Nous publions ci-dessous le compte-rendu de notre camarade Sonia Mertens, qui s’est rendue à l’occupation étudiante de l’UCLouvain, qui s’est lancée le 21 octobre dernier.

Quand on arrive dans la nouvelle occupation de l’Institut des Langues Vivantes à Louvain-la-Neuve (qui n’a pas encore de nom à ce jour), on est tout de suite frappé par la sociologie du groupe du lieu : des femmes, principalement racisées, tiennent le bâtiment. Rien d’étonnant à retrouver cette population, nouvelle avant-garde, à la tête d’une telle lutte.

En effet, le 26 juin passé, les étudiant·es qui l’ont réquisitionné ont décidé de quitter le bâtiment, rebaptisé pour l’occasion Naïm Khader, pile 6 semaines après le début de leur occupation. Ayant obtenu quelques maigres victoires, comme la suspension de 4 accords de mobilités avec des universités israéliennes, les membres de l’organisation Students for Palestine avaient pris la décision, avant la pause estivale, de concentrer leur forces ailleurs. Pour autant, iels n’ont pas arrêté la lutte, comme on peut le voir en jetant un œil à leur page Instagram : manifestations, assemblées générales, participation aux divers événements communautaires et de gauche locaux, etc.
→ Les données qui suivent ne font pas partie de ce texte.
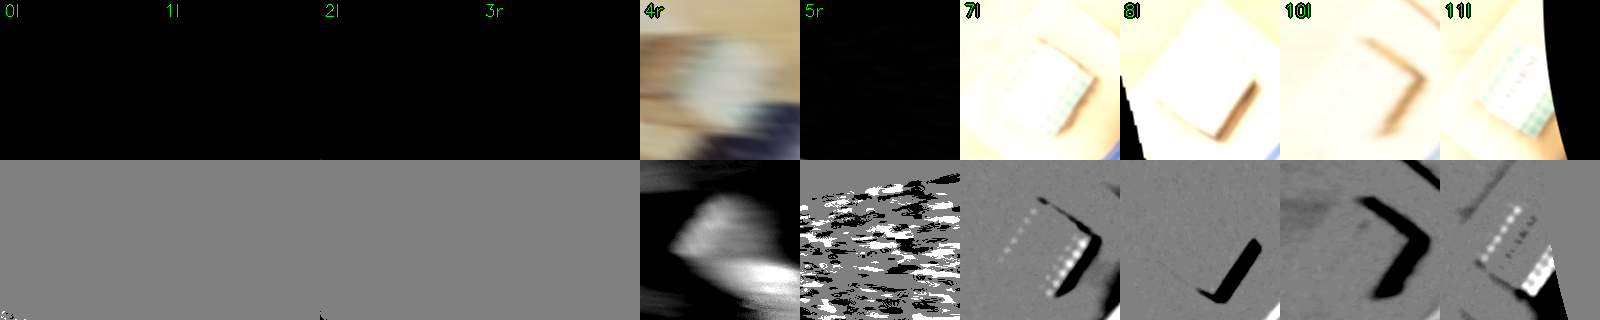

C’est d’ailleurs en s’organisant qu’iels en sont venu.es à la conclusion qu’une nouvelle occupation était nécessaire : que ce soit pour avoir un lieu fixe où se réunir, avoir une base autour de laquelle faire persister le mouvement ou encore mettre en avant des revendications fortes face à la nouvelle équipe rectorale.

Ces revendications vont plus loin que les précédentes. Là où le front s’organisait autour de la lutte pour la Palestine, il s’agit, pour faire suite à l’actualité d’un État israélien de plus en plus génocidaire et belliqueux, de s’attaquer à ce qui rend possible cet état de fait. Ainsi, l’organisation s’appelle maintenant «Action collective contre l’impérialisme» et entend mener des actions contre le colonialisme de manière plus globale.

Pour ce faire, 3 revendications sont principalement mises en avant par le collectif : la rupture de toutes collaborations impliquant des institutions israéliennes, la publication d’un rapport d’expertise rigoureux adressé aux instances nationales et européennes demandant l’exclusion d’Israël du programme Horizon, la suspension de l’accord de libre échange entre Israël et l’Union Européenne et un embargo militaire total sur Israël, et, pour finir, la restitution des objets et œuvres de peuple colonisés approprié par la Belgique, notamment ceux du « Musée L » de Louvain-la-Neuve.

Face à la combativité de cette jeunesse, l’Université Catholique de Louvain-la-Neuve choisit de suivre sa politique habituelle : ne pas faire trop de vagues, réduire les interactions avec les militant·es au minimum et simplement déplacer les cours qui devaient avoir lieu dans le bâtiment. Tolérer leur présence pour éviter de faire scandale, en essayant le plus possible de fatiguer les militant.es par des propositions minimales et cosmétiques (par exemple la mise en place d’un comité d’éthique sur la question, promise suite à la première occupation), pour maintenir le statut quo tout en gardant l’apparence d’une Université diplomate et ouverte au dialogue. Rien d’étonnant en somme pour une institution qui cultive une image qui se veut la plus lisse et la moins politisée possible. Cela affecte le moral des militant.es, dont le nombre ne cesse de diminuer. Celleux qui persévèrent, malgré tout, sont épuisé·es et légitimement en colère, subissant des traitements cruels, des répressions de part de la sécurité ainsi que des pressions de certains membres du corps professoral. Nous souhaitons exprimer notre plein soutien face aux injustices, aux violences et au manque d’écoute généralisé auquel iels font face.

Il est étonnant, au vu du peu de place laissée à la gauche au sein de l’UCLouvain, que ce soit là qu’ait lieu la première occupation pour la Palestine de l’année. En effet, le militantisme s’y organise principalement soit sous forme de kot-à-projet financé (et donc dont le cadre est fixé) par l’Université, soit dans des groupuscules anarchisants, soit encore au sein du Comac, la jeunesse du PTB, particulièrement active dans la région. Ces dernier·es se sont désinvesti·es pour la plupart, ou participent au mouvement seulement à titre individuel.

Nous souhaitons que cette occupation ouvre la voie à d’autres initiatives du même style et que ce mouvement prospère, en saluant au passage la volonté de faire converger les luttes qu’iels construisent. Bien sûr, ce n’est pas parfait, bien sûr, les assemblées générales s’éternisent, mais c’est aussi ça, apprendre la démocratie, l’autogestion, se former à lutter, pour, enfin, imaginer un autre possible.